The Hearing Aid Enigma or Truth is Stranger Than Fiction

Sometimes, just sometimes, a tale is uncovered that contains a message for everyone, and I got the feeling that this could be the case when I first heard about what I have called the hearing aid enigma. New technology is frightening to most of us unless we are under ten years of age. That may be because we are wise enough to recognise it as new-fangled, but youngsters are not, and therein lies a tale.

Our subject was a tailor in Leeds, the home of the Rag Trade, as the garment industry is called, in Yorkshire, England. There could be some difficulties in a tailor who was hard of hearing, especially if any of his clients had one of those soft or vague voices, and pour man recognised this and took steps to remedy his deficiency by attending a clinic where the latest in hearing aids was available at a suitably reassuring price that ensured no poor person would ever be able to afford one.

Being a busy man, and enjoying a somewhat increased hearing facility, though by no means what he had been led to expect, he laboured on, adopting a somewhat resigned attitude to the lack of acceptable amplitude, but, being a man of extreme patience and fatalistic in his outlook in no small measure, he complained little, and then only to his equally patient wife, who asked what could be done without expecting to be answered, which she never was.

And so rolled by the years, and the grey hairs – those that remained – outnumbered the brown locks of his youth, and his joints grew less supple, making his cross-legged posture on the large sewing table in his workshop less comfortable than it had been, and more difficult to get out of at the end of his long day’s labour, and he talked to his wife and they knew the time had come for him to lay down his tape measure and his needle.

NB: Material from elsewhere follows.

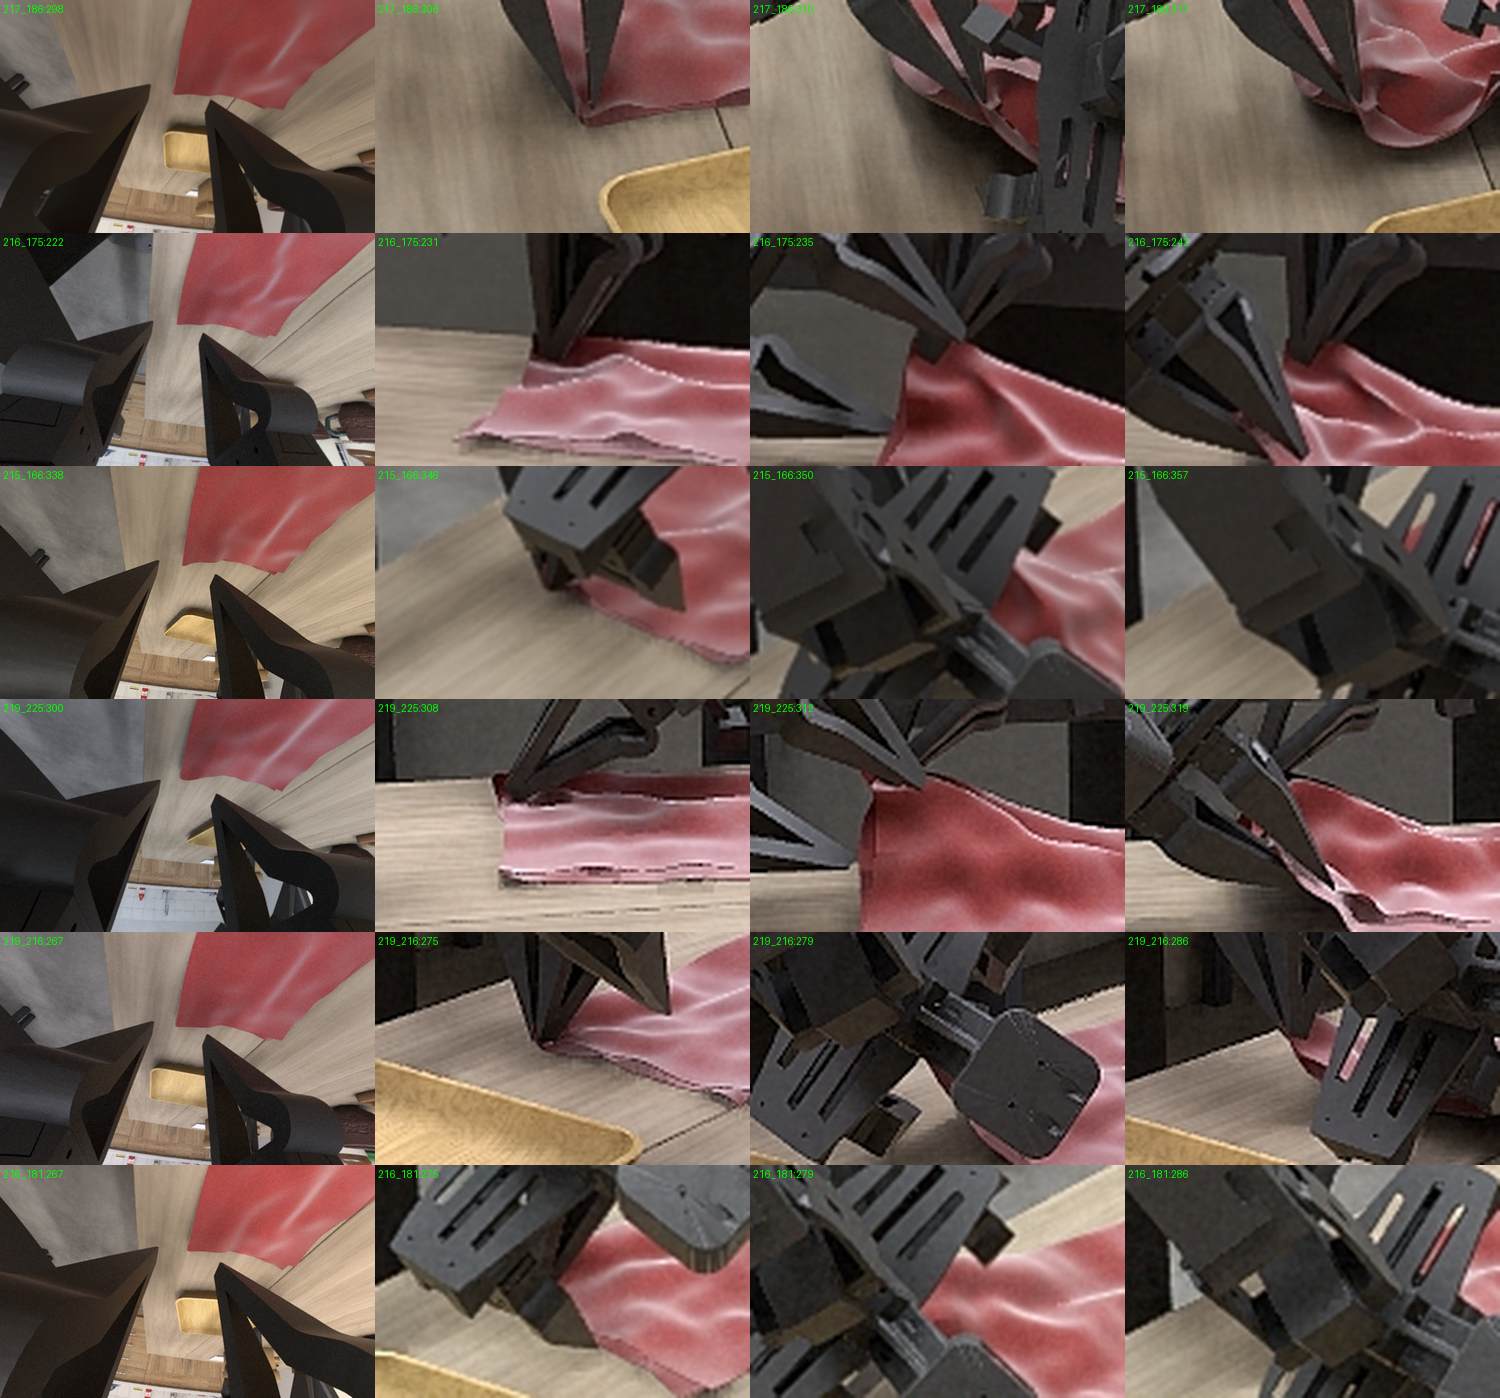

They were not rich, but a life of hard work combined with his wife’s wonderfully thrift ways had secured them a nest egg that would keep them comfortable during their retirement. They talked about their future, how they would spend it, and where. His wife suggested that he have another hearing aid fitted, but he was reluctant.

What’s the use? I have had this one for twenty-seven years and it has not helped more than a tiny bit, and with all it cost it should have given me back my hearing. 

That was a long time ago, and things are better now with all this science. Give it another try! She insisted.

He did not want to do so, but in the end, she wore him down, so, with a marked degree of mental and physical reluctance, he went to a hearing aid place he read about in an advertisement in the Yorkshire Post, having first made an appointment by telephone.

Sat in the consulting chair, he poured out his list of complaint and disappointment. He told his history to the specialist, explained how he had suddenly lost most of his hearing and how that had caused great difficulties for him in his business, and how much he had paid, how much he expected to be improved, and how greatly he had been disappointed. Can you do anything, or am I wasting my time?

We need to have some tests first, said the specialist. Would you please remove your hearing aid for me?

He reached into his ear and took out the small pink plastic earpiece that was attached by wires to the receiver He handed it to the consultant who took it and examined it. Both his eyebrows shot up as if they were on elastic when he looked at the earpiece. He cleared his throat and the slightest intimation of a smile hit the corners of his mouth.

“How long did you say you have been wearing this hearing aid?”

“Twenty-seven years and, and a few months.”

“Hmn!” The consultant pursed his lips, “And you have always worn it in your right ear?”

“Yes. Always, even though it was not very comfortable at first, but I got used to it in time.”

The consultant did not speak, but he moved behind the puzzled tailor, and slipped the earpiece into his left ear, then he went back to stand in front of him.

“How’s that?” he asked especially softly

The tailor’s hand shot up to his left ear. “I heard that! I heard it loud and clear!”

“Sir,” said the consultant, “You had it in the wrong ear! It was made for your left ear, not for your right one!”

The distance between a human’s ears is about six inches. The distance between simple facts and our understanding them can be infinite.